Wayne Langley, owner of the Rendezvous Restaurant on the East Gate Road at Limestone, said he wasn’t expecting much increased business even though his restaurant is located on the road into the concert venue.
“After they have driven 1,500 miles to get here, they won’t stop at a restaurant a quarter of a mile from the site,” he said Wednesday afternoon. “Once they are inside, they stay there because everything they need is there.
“They drive right by me wanting to get there, knowing they are so close,” he said. “It was like that the first two times they had the concert here.”
Langley said they get some business from the workers at the site, but even then, there seems to be some kind of cafeteria there furnishing workers with meals.
At the other end of The County, where concert-bound travelers exit Interstate 95 to head north on U.S. Route 1, Phish fans are the greatest thing.
Debbie Heath, bookkeeper at Irving’s Travelers Big Stop at Houlton, loves the concert-goers.
“Yes, we are expecting big business,” she said Wednesday afternoon. “They’ve already started coming in.
“We’ve put on extra people, and ordered more food and all kinds of stuff,” she said.
“They are an awful lot of pretty decent people,” said Wendy Folsom, a cashier at the same business. “I’ve worked here during the first two concerts, and they are about the nicest bunch of people I have ever worked with.

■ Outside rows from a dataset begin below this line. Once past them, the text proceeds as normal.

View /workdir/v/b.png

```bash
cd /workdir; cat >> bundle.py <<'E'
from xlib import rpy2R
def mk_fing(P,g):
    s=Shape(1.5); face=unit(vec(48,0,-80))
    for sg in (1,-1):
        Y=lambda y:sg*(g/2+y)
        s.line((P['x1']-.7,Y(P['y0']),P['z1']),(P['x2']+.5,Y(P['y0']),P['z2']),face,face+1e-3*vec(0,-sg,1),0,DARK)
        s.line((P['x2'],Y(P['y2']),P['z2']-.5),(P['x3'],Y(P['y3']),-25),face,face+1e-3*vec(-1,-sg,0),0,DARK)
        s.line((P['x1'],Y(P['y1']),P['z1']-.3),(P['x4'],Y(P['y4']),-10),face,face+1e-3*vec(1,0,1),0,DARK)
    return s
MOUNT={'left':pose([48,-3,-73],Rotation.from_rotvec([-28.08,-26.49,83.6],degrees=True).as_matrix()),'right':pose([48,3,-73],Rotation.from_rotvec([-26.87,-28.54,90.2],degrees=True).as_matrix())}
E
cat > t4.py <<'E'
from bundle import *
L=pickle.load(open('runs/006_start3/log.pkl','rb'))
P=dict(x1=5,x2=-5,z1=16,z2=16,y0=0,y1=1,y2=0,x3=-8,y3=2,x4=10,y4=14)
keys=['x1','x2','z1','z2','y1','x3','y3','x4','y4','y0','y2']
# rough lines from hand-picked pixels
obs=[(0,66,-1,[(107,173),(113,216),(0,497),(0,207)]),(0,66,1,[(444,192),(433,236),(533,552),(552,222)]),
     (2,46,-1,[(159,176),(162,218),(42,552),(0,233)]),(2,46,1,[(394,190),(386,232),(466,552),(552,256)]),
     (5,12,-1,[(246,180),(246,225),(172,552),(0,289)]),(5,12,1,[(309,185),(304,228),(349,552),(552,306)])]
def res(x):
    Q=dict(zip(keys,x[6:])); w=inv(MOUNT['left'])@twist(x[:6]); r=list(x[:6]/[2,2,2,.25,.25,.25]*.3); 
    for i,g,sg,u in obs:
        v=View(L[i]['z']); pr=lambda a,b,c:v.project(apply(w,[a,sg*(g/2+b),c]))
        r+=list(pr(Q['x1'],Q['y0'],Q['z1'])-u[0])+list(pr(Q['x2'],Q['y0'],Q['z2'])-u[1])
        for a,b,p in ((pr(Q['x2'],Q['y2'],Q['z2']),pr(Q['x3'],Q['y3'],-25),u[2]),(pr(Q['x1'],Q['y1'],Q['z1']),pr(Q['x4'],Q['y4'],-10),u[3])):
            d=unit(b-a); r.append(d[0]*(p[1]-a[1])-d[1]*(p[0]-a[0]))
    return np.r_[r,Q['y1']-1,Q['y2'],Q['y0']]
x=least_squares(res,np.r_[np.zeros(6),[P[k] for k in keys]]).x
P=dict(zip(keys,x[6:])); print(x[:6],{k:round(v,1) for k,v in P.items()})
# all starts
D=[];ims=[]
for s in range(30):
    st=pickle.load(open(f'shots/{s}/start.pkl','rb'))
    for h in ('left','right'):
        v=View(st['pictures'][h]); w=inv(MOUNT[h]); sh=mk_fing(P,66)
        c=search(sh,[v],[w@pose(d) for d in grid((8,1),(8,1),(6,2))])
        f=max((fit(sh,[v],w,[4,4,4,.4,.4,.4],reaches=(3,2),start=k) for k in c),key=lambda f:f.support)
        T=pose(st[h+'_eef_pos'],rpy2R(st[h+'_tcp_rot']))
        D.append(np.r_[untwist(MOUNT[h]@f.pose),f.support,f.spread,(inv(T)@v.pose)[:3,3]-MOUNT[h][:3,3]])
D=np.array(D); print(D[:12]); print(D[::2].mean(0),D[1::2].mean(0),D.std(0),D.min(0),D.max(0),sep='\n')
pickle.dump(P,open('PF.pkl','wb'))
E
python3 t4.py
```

“We really get hit hard,” she said. “We’ve already started getting them, and I figure they will come in real hard Thursday afternoon.”
She said some of the Phish fans who have gone through said they passed tour buses full of people on their way to the concert. Folsom expects business will be very heavy today and Friday, and again Monday and Tuesday.
Concert-goers buy all kinds of things, from ice cream to soda, sandwiches, luncheon meat, bread, cigarettes and all kinds of water, she said. She heard in 1998 they even bought lawn chairs and other chairs from other local businesses.
“It’s really great for business,” Folsom said.